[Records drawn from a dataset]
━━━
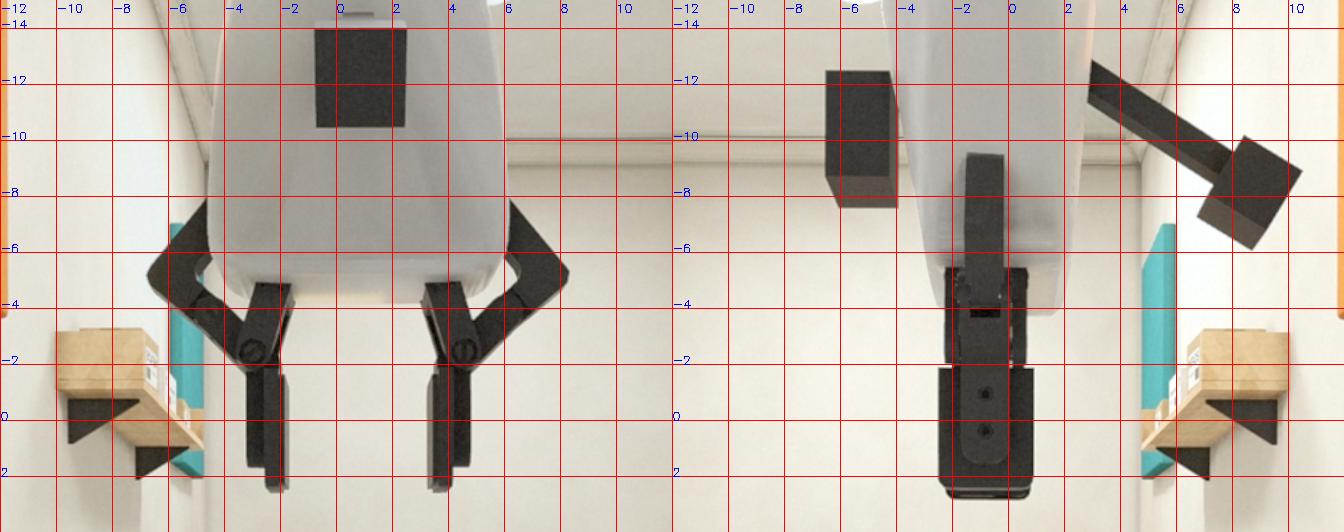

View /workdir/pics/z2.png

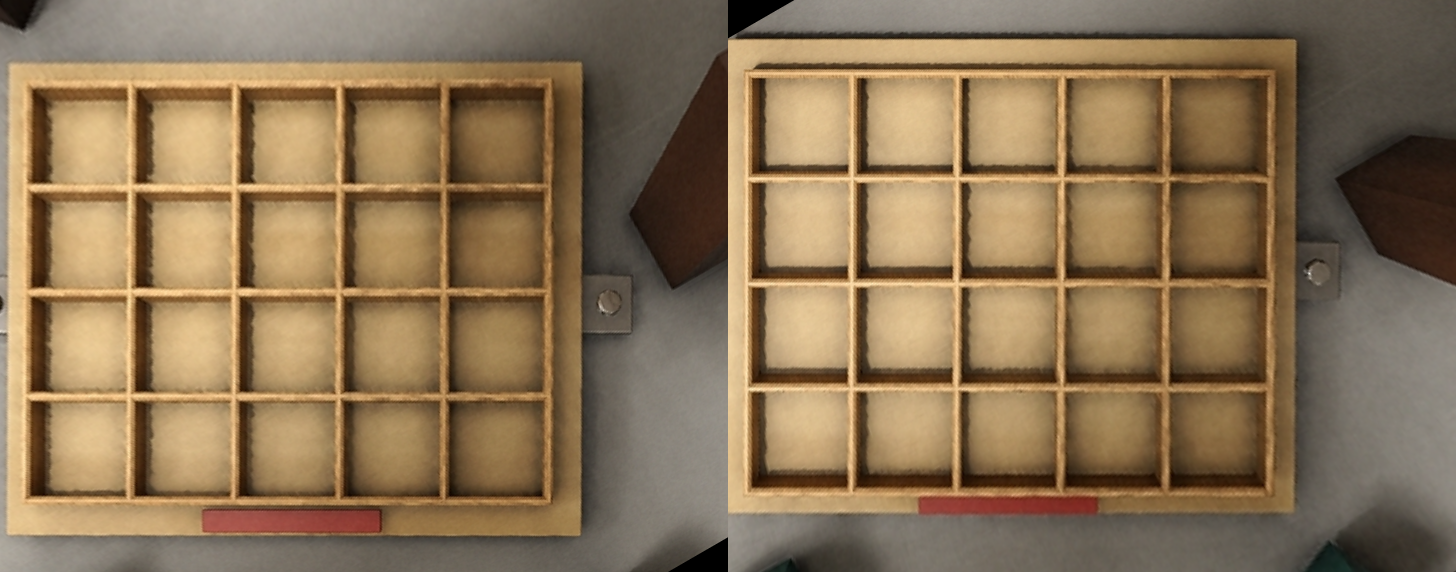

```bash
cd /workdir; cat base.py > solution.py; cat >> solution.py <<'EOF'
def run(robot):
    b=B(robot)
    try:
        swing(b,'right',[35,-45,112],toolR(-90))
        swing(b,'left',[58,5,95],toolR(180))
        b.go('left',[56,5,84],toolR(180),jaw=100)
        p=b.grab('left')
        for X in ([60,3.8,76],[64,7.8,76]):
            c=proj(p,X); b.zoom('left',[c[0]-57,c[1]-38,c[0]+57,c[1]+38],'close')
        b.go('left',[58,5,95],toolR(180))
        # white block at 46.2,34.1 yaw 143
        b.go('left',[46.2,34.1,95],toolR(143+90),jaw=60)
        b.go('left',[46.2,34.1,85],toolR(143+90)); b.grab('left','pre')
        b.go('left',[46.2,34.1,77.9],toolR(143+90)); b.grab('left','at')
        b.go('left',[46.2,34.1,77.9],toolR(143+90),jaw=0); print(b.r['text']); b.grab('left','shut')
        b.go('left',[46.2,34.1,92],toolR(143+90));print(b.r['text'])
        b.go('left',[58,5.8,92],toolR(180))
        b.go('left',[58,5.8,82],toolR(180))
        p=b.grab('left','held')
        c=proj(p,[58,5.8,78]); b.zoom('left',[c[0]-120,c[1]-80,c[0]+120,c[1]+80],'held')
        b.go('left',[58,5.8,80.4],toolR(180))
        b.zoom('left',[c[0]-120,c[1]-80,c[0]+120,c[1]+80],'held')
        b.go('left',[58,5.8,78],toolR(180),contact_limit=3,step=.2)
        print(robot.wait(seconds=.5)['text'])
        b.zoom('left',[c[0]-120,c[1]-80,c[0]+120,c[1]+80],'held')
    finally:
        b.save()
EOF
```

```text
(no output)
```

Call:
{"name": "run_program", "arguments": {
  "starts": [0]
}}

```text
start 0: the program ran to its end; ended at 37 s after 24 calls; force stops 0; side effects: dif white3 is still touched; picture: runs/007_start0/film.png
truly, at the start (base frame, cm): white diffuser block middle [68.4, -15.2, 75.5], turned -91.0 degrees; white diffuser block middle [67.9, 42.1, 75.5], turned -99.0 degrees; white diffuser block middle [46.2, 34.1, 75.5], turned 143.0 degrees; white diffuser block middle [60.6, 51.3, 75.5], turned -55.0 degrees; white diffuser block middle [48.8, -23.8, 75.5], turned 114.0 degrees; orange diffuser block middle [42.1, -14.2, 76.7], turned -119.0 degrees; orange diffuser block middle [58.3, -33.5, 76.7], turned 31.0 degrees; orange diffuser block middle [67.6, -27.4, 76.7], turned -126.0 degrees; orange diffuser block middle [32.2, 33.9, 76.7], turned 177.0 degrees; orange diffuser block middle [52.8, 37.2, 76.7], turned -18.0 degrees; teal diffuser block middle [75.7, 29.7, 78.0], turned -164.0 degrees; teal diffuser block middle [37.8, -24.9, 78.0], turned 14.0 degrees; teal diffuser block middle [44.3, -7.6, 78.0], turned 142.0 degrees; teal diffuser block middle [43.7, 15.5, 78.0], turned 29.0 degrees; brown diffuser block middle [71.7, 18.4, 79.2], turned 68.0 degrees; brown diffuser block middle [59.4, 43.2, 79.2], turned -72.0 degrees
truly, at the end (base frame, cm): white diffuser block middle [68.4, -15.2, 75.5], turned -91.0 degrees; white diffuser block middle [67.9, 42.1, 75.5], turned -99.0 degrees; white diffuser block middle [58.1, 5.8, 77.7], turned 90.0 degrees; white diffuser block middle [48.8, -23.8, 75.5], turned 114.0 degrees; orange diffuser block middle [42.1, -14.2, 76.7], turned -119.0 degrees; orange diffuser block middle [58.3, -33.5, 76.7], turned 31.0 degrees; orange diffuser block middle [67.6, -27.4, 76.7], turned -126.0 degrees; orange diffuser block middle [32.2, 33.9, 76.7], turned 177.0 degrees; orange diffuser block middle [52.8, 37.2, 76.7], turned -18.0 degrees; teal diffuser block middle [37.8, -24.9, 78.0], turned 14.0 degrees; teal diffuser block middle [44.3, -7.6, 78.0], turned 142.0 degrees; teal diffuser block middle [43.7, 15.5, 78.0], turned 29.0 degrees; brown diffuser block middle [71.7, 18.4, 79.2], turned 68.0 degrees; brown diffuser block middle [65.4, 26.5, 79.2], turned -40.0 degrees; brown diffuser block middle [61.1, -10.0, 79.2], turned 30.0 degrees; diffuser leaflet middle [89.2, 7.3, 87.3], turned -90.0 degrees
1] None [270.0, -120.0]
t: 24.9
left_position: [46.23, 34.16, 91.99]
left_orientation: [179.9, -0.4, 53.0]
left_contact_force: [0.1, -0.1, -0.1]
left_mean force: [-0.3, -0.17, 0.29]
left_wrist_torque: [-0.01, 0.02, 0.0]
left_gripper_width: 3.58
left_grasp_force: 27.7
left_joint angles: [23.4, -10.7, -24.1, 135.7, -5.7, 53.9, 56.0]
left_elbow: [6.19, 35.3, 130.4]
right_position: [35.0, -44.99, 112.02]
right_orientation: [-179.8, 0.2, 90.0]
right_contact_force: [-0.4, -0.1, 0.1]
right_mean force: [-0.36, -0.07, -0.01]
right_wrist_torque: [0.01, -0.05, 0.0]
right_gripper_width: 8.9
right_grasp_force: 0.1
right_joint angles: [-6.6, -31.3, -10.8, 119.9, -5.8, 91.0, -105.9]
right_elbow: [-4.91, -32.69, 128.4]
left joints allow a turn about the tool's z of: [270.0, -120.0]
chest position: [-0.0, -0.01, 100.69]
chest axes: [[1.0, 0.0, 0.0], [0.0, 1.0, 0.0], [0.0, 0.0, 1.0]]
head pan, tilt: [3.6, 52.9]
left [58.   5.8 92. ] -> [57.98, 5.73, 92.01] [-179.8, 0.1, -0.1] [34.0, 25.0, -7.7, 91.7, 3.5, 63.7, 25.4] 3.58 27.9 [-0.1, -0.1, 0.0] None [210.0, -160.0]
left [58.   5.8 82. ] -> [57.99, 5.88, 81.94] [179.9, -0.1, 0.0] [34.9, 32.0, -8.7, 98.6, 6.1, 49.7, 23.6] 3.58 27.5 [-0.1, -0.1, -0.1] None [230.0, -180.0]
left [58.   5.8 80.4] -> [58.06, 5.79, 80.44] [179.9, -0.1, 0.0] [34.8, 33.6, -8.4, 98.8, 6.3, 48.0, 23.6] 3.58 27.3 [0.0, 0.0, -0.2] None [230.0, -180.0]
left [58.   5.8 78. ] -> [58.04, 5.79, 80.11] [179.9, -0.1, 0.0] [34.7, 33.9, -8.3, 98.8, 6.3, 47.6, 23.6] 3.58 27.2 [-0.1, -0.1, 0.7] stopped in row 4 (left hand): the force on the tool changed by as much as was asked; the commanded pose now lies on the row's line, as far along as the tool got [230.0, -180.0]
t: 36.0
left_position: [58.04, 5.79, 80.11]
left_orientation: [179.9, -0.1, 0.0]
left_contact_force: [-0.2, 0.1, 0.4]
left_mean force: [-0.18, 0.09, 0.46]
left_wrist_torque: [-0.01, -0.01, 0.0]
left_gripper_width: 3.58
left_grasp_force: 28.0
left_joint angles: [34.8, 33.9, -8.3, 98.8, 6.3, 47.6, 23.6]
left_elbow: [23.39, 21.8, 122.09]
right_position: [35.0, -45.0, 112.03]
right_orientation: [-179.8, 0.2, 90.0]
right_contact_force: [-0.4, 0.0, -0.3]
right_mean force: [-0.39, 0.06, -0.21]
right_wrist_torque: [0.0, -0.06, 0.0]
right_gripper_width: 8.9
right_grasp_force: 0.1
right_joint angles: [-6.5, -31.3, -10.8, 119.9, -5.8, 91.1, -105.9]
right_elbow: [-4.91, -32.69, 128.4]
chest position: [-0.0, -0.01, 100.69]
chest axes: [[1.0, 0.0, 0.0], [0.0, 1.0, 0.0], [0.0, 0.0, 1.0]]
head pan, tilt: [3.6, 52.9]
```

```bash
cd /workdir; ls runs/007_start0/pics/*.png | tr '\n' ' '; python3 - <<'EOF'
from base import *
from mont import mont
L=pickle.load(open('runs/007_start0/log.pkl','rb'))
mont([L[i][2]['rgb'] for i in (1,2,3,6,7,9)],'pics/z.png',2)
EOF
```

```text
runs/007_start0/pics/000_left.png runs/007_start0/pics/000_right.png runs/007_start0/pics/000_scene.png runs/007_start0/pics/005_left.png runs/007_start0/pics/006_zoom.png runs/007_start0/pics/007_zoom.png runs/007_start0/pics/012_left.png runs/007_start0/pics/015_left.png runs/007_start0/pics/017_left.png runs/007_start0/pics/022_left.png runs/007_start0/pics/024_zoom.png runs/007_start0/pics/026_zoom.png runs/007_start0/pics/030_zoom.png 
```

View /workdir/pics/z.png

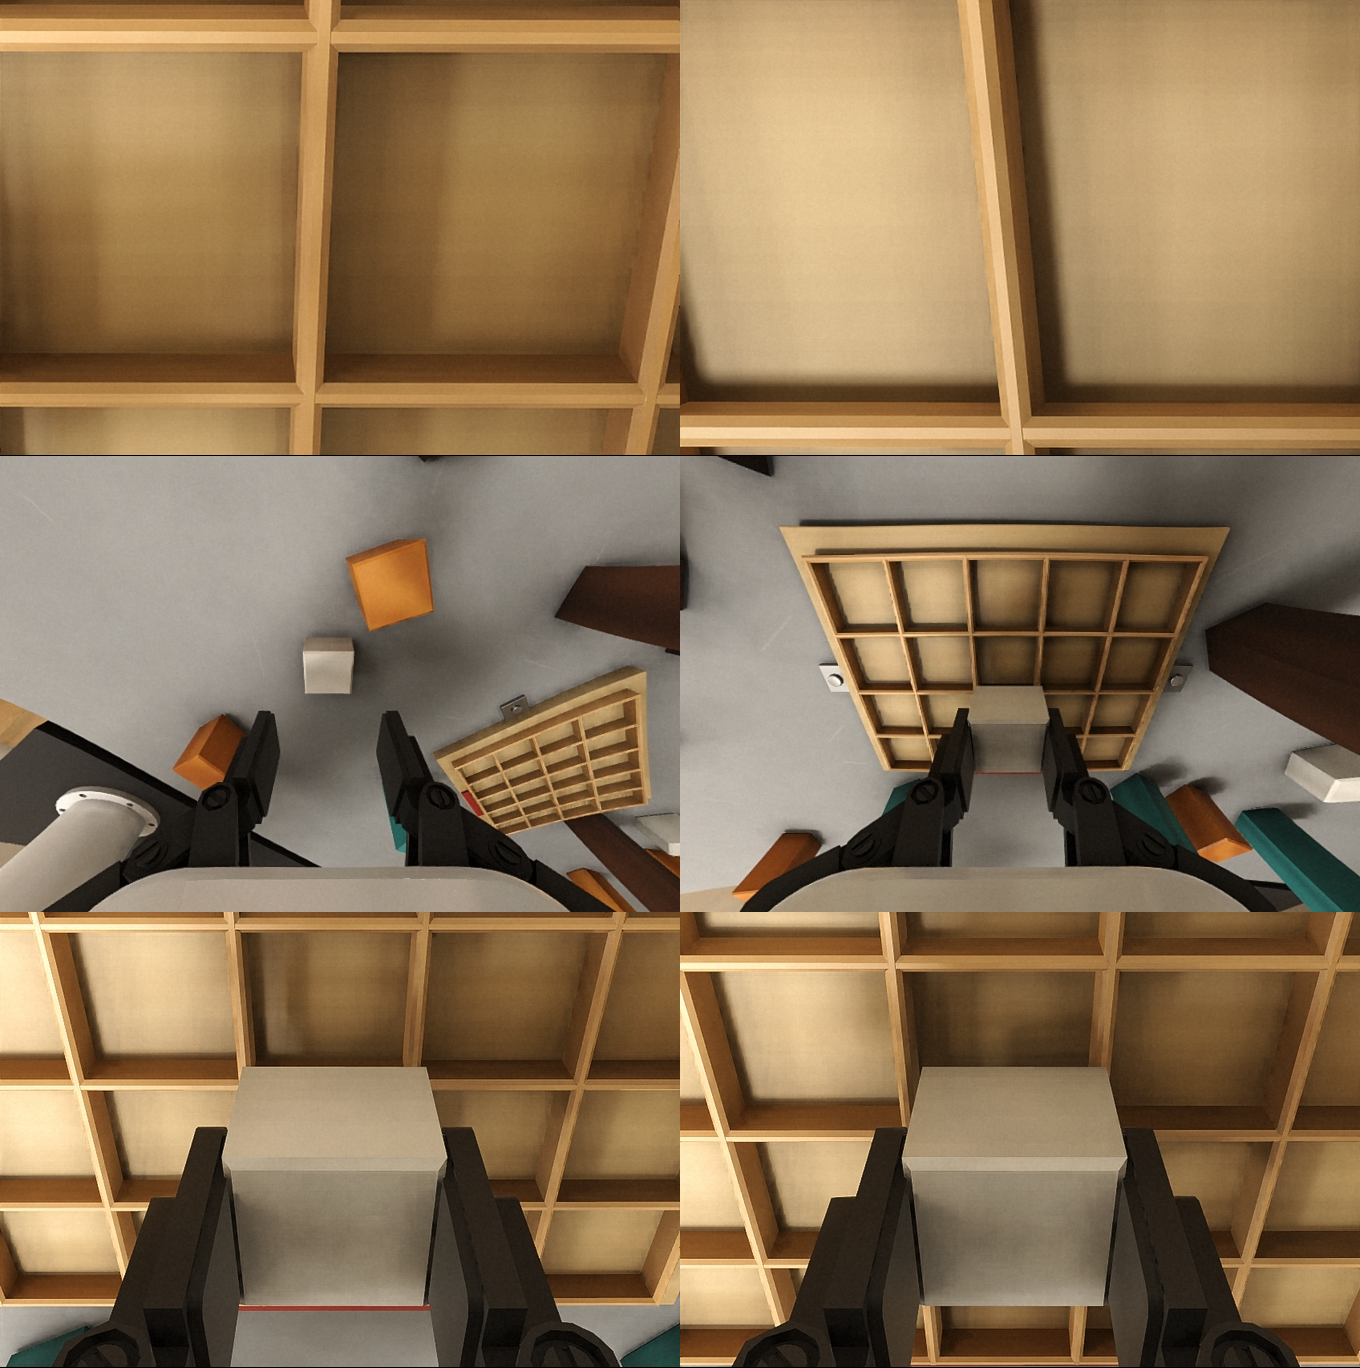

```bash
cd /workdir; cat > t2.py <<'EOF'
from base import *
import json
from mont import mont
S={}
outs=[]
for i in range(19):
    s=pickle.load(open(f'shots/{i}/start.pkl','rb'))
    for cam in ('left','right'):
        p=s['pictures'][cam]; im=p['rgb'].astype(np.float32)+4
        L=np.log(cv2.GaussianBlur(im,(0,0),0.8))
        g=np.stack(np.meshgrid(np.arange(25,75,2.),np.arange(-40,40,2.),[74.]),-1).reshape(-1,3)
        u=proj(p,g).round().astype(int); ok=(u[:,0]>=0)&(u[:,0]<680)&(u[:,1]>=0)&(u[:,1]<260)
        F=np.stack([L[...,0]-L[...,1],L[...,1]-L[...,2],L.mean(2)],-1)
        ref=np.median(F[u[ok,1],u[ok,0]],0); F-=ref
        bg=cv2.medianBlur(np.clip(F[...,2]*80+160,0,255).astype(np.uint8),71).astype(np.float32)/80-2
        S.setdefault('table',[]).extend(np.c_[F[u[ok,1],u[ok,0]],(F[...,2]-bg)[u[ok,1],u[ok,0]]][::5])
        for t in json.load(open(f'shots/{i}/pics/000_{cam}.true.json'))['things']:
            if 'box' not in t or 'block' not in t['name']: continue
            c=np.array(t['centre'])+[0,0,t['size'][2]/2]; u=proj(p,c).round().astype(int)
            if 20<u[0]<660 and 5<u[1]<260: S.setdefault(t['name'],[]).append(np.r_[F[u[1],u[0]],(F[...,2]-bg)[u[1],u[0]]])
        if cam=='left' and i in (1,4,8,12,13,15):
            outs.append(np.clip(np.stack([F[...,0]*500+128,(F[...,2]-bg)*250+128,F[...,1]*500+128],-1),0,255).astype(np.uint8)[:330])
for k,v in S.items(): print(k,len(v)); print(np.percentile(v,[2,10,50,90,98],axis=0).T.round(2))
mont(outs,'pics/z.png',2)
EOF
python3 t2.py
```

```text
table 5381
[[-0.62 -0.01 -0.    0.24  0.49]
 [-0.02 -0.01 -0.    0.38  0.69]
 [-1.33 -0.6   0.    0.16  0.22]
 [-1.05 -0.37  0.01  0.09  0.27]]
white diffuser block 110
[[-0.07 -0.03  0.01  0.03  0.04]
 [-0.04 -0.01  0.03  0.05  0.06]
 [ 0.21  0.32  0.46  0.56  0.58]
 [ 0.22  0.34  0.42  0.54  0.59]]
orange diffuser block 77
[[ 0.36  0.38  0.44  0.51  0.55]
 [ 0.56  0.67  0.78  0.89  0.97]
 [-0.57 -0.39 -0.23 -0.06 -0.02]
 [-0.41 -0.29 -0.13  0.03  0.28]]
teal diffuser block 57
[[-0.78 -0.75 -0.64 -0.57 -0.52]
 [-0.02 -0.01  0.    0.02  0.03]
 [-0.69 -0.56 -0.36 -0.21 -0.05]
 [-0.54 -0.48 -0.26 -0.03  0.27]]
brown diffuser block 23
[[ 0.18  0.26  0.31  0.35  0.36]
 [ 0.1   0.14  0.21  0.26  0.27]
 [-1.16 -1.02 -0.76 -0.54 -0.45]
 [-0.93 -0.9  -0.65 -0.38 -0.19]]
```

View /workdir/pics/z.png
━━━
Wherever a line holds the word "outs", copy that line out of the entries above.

outs=[]
            outs.append(np.clip(np.stack([F[...,0]*500+128,(F[...,2]-bg)*250+128,F[...,1]*500+128],-1),0,255).astype(np.uint8)[:330])
mont(outs,'pics/z.png',2)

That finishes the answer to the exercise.